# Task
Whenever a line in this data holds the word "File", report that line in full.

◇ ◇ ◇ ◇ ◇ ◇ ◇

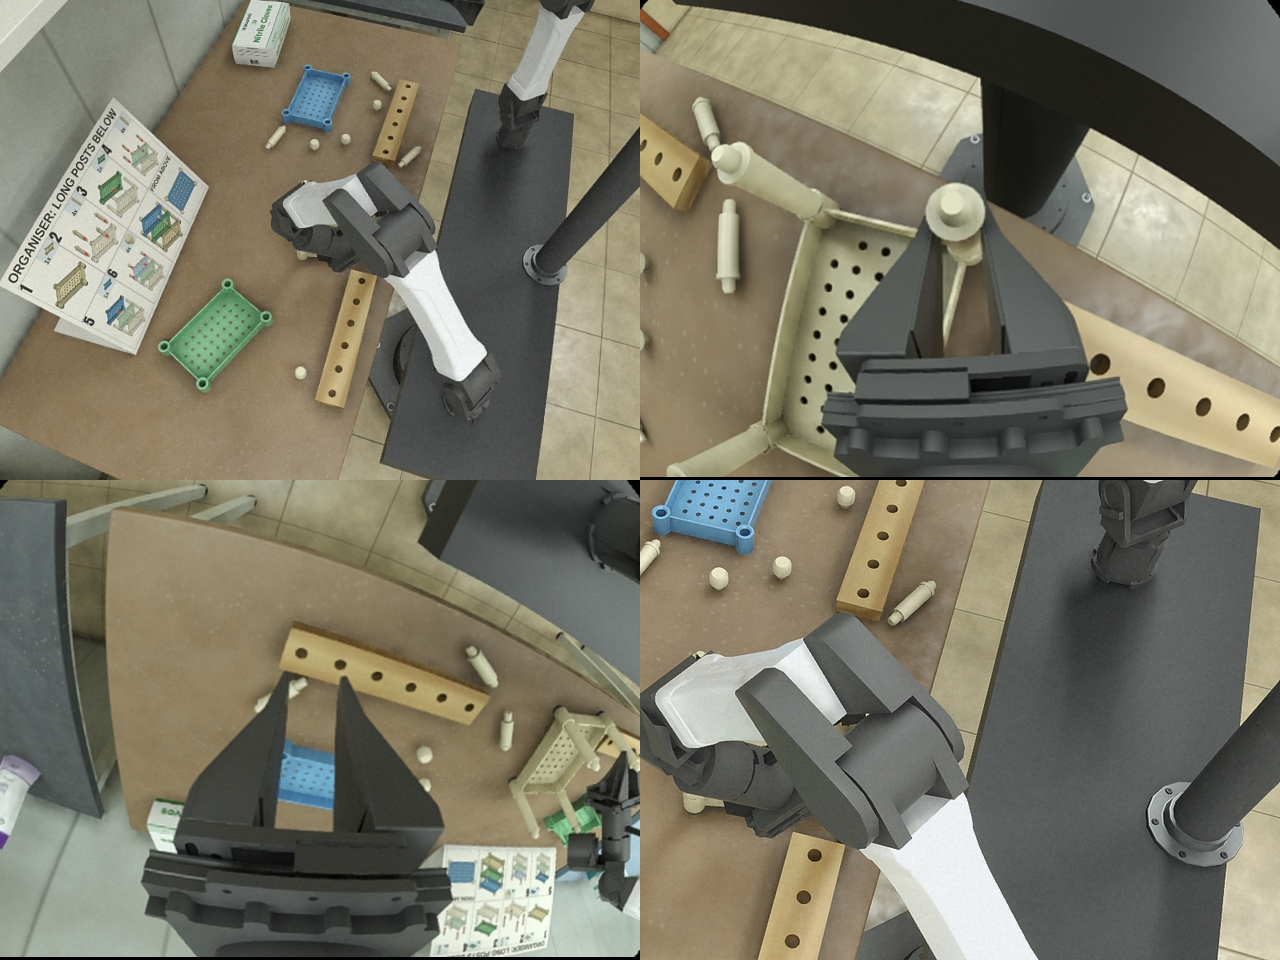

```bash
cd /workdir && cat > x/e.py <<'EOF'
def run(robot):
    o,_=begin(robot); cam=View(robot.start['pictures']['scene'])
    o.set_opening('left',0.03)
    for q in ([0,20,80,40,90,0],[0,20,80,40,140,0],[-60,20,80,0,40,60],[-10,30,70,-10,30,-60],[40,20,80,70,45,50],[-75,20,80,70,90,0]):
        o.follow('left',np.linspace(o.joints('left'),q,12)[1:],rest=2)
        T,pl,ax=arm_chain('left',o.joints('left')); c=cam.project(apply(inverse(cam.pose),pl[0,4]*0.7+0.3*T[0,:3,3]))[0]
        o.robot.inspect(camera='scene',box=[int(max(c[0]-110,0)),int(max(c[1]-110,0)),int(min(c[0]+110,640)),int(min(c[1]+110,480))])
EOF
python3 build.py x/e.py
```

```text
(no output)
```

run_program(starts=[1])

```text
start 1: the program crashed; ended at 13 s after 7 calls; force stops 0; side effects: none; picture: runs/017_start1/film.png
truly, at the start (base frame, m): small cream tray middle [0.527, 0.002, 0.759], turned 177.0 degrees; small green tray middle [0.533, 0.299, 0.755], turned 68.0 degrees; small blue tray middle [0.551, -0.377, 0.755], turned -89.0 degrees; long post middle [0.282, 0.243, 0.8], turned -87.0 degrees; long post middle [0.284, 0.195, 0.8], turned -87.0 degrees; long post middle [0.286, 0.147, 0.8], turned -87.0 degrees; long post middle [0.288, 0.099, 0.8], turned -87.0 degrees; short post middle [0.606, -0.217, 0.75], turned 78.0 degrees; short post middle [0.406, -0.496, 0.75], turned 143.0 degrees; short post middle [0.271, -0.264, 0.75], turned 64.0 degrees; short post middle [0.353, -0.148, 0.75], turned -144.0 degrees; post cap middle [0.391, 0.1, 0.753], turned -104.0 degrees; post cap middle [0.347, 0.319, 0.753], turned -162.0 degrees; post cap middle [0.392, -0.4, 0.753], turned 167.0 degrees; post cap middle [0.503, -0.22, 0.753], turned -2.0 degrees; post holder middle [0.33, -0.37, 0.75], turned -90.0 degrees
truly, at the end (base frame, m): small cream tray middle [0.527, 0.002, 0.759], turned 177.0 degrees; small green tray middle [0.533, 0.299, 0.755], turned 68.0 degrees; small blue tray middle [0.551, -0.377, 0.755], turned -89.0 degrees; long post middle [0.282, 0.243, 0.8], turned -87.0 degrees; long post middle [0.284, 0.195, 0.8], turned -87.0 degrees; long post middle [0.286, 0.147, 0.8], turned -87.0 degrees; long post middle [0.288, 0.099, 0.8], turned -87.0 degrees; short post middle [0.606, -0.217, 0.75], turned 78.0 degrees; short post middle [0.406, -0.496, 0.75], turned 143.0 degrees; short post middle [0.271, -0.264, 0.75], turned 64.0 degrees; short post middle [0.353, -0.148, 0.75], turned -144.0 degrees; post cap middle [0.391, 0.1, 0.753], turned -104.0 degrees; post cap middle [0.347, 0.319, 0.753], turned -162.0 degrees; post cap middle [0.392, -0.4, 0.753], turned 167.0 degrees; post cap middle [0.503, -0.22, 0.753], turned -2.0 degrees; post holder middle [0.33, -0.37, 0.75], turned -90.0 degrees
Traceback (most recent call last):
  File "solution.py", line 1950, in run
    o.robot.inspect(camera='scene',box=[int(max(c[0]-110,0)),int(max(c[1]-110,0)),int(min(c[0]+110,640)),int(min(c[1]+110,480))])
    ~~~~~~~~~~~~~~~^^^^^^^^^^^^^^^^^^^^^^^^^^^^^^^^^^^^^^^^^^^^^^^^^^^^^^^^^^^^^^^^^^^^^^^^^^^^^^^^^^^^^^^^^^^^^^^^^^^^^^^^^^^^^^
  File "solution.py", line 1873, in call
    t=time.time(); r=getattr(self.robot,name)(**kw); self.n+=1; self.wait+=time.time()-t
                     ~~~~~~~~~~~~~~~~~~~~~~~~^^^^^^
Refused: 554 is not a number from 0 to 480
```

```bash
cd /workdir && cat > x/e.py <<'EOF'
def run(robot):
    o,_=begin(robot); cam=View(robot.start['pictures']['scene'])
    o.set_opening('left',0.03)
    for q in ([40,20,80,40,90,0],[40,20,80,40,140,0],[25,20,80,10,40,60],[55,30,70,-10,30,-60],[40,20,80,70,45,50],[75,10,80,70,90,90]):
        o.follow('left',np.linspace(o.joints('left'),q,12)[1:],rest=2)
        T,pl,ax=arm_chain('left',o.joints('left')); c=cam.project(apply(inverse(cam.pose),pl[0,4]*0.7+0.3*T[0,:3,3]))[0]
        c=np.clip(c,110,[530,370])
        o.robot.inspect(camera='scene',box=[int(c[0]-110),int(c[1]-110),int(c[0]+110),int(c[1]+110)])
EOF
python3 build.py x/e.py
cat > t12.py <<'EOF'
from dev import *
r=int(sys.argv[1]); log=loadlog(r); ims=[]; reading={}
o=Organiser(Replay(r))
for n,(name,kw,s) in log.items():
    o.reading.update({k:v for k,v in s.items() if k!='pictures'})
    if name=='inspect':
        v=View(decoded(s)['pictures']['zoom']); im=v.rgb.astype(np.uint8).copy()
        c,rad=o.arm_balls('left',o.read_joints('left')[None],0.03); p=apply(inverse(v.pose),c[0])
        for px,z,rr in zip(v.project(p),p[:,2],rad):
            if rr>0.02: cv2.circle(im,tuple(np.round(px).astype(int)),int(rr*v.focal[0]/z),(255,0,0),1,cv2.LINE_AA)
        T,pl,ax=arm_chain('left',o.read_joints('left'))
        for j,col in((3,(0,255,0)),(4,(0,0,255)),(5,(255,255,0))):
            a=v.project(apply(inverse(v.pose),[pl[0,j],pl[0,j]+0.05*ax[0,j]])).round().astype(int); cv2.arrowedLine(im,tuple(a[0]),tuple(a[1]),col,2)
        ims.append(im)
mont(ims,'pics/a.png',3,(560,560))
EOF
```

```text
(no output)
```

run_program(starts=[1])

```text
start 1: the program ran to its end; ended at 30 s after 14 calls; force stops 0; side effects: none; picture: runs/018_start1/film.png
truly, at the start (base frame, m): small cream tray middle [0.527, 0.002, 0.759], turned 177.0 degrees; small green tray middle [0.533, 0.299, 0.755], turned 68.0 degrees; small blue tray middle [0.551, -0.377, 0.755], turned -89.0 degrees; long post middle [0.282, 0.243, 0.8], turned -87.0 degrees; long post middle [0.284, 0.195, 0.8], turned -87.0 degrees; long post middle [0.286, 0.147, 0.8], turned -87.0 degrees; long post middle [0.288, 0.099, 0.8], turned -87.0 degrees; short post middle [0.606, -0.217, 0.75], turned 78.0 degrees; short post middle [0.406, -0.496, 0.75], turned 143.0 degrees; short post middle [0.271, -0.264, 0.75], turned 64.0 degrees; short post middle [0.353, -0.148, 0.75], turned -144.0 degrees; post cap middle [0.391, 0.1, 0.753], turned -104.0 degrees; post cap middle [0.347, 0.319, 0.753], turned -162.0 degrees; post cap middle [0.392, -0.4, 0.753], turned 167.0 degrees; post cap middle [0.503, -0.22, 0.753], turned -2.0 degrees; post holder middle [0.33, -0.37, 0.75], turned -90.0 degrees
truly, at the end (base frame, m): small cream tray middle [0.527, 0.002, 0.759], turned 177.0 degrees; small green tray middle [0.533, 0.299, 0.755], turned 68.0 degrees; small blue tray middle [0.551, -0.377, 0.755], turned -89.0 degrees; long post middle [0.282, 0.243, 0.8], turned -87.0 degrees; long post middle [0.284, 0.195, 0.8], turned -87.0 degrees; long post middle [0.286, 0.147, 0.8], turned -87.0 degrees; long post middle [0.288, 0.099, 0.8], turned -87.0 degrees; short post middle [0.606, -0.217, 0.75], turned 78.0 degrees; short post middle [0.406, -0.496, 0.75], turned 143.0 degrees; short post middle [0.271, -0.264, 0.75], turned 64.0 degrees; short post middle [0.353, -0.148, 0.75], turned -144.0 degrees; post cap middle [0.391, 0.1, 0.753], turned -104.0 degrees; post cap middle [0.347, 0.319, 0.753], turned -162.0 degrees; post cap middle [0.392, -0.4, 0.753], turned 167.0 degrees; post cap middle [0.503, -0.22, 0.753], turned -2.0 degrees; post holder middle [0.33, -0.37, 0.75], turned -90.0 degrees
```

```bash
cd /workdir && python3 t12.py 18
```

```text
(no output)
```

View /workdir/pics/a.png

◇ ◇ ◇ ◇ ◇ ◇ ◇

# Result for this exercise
  File "solution.py", line 1950, in run
  File "solution.py", line 1873, in call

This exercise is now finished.